- Born: Helen Johnson Doyle Sioussat February 11, 1902
- Died: December 2, 1995 (aged 93)
- Education: Goucher College
- Occupation: Broadcasting executive

= Helen Sioussat =

American network executive

Helen Johnson Doyle Sioussat (February 11, 1902 – December 2, 1995) was a network executive in the early days of American television, serving as the director of talks and public affairs at CBS radio from 1937 to 1958. She created and hosted the first roundtable discussion program on television.

== Early years ==
Helen Sioussat was the daughter of Maurice Joseph Talleyrand Sioussat Born in Baltimore, she was orphaned at the age of seven and raised by her aunt. She graduated from Western High School and Goucher College and then pursued a varied career in business, holding roles such as secretary, dental assistant, business manager, and assistant treasurer. She also had a brief career as a professional dancer, lasting about a year.

== Broadcasting career ==
Sioussat entered the broadcasting industry as an assistant to Phillips Lord, a renowned radio producer. Despite being one of approximately 200 applicants, she candidly admitted to having no experience or knowledge of radio and not even owning a radio receiver. When Lord offered her a starting salary of $50 per week, she negotiated for more, arguing that her lack of experience would make the job more challenging. By the time she reached home, Lord had called back with a revised offer of $65 per week. Initially, she managed Lord's Washington office, gathering official information for his G-Men program. After that program was canceled, she was transferred to New York and took charge of all Lord's programs, including Gang Busters, Mr. District Attorney, and Seth Parker. Her responsibilities expanded to include selecting cast members, directed rehearsals, and writing and revising scripts.
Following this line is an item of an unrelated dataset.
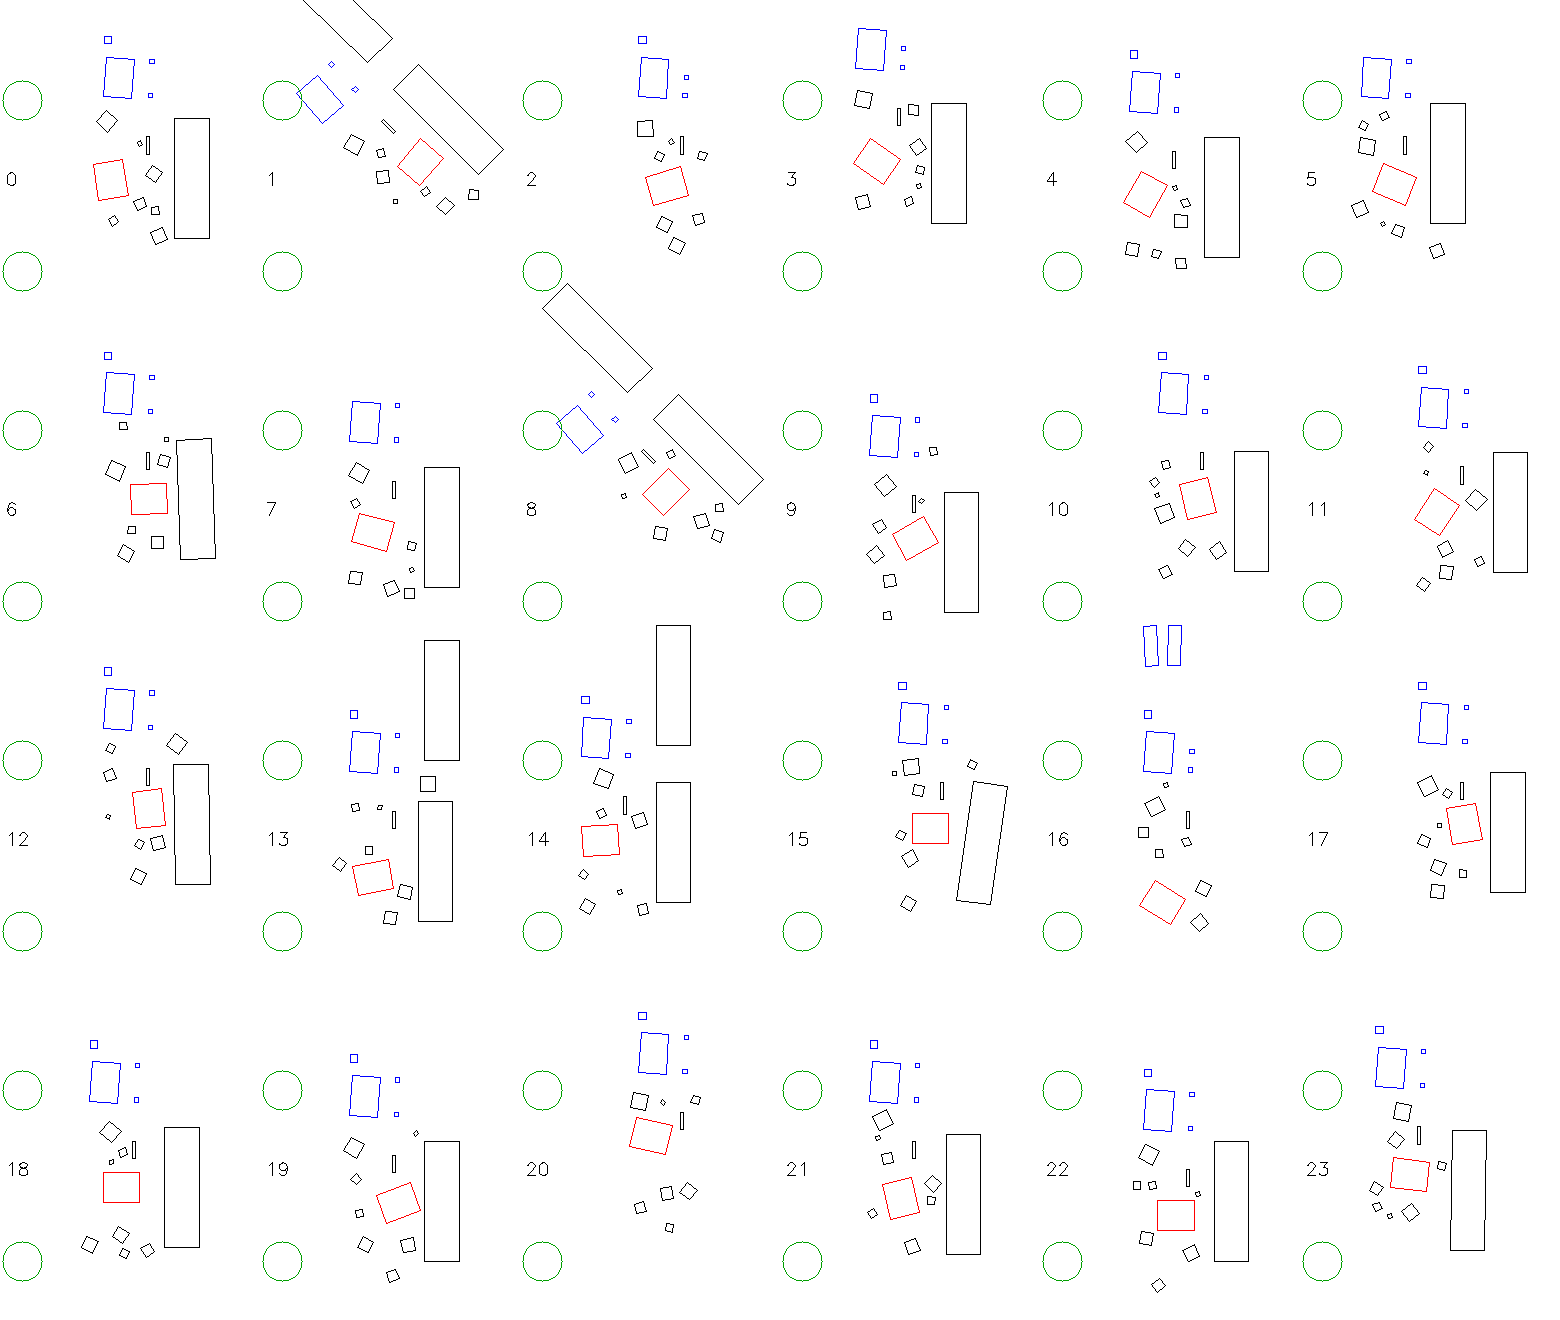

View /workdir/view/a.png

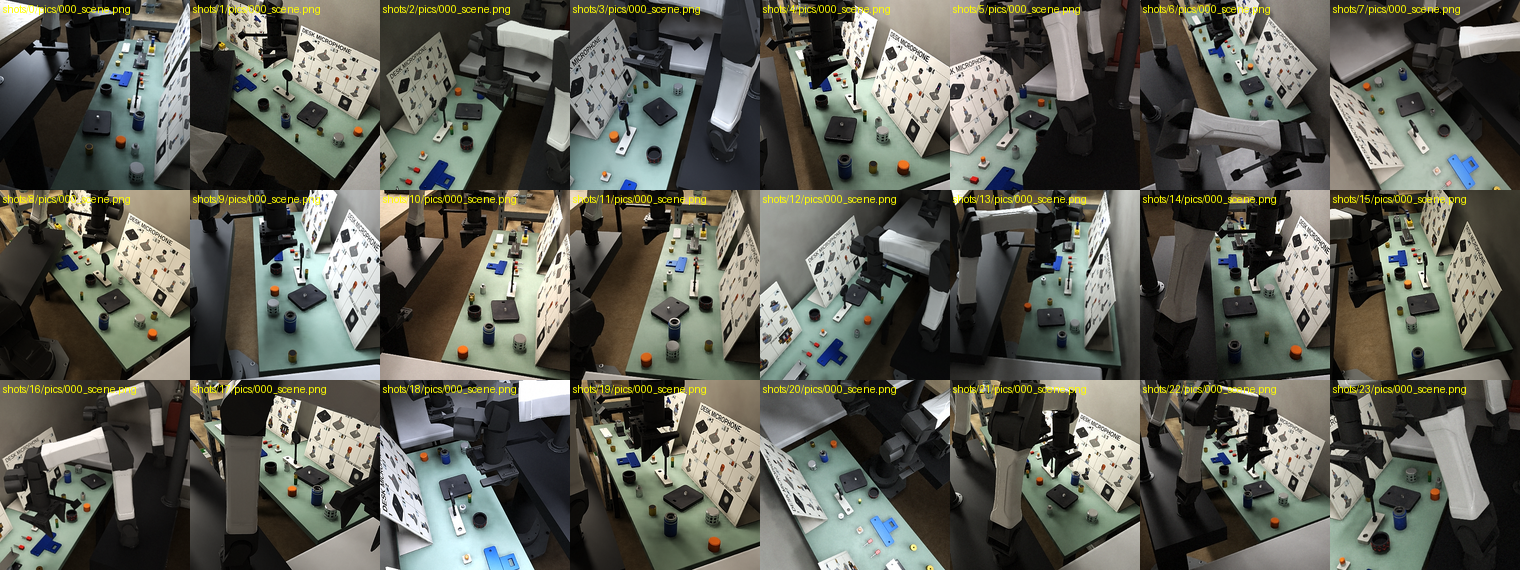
In 1936, Edward R. Murrow, director of talks at CBS hired Sioussat to be his assistant. The following year, she replaced Murrow when he left that post to go to London. After a simultaneous realignment of duties at the network, she became responsible for all CBS non-commercial public affairs programs. Sioussat helped to formulate policies under the new setup, including fairness in granting air time to those who sought it. Her duties also included editing Talks, a quarterly digest published by CBS. Acceptance did not come easily in the male-dominated atmosphere that existed then. A vice president refused to authorize letterhead and business cards showing her as department head until the CBS legal department overruled him. When a male assistant was hired, he began the job at a higher salary than hers. She received raises later, but that initial discrepancy rankled her.

Table Talk with Helen Sioussat was "the first question–and-answer discussion program on CBS." It was broadcast from a CBS-TV studio in Grand Central Station in 1941-1943 on experimental station W2XAB, and its format worked well enough that it was essentially copied in later talk programs.

== Other professional activities ==
Sioussat was a co-founder of American Women in Radio and Television, an organization to support female workers in media. She also wrote the book Mikes Don't Bite and wrote both the music and the lyrics for four songs.

== Personal life ==
Sioussat was married twice and divorced twice by 1934. A feature article in The Baltimore Sun in 1953 described her as "an Elsa Maxwell type party-giver and party-goer".

== Papers ==
Helen Sioussat papers are housed in the Library of American Broadcasting at the University of Maryland libraries. Donated in 1995, the collection includes citations, correspondence, financial records, manuscripts, photographs, press releases, transcripts, and other items.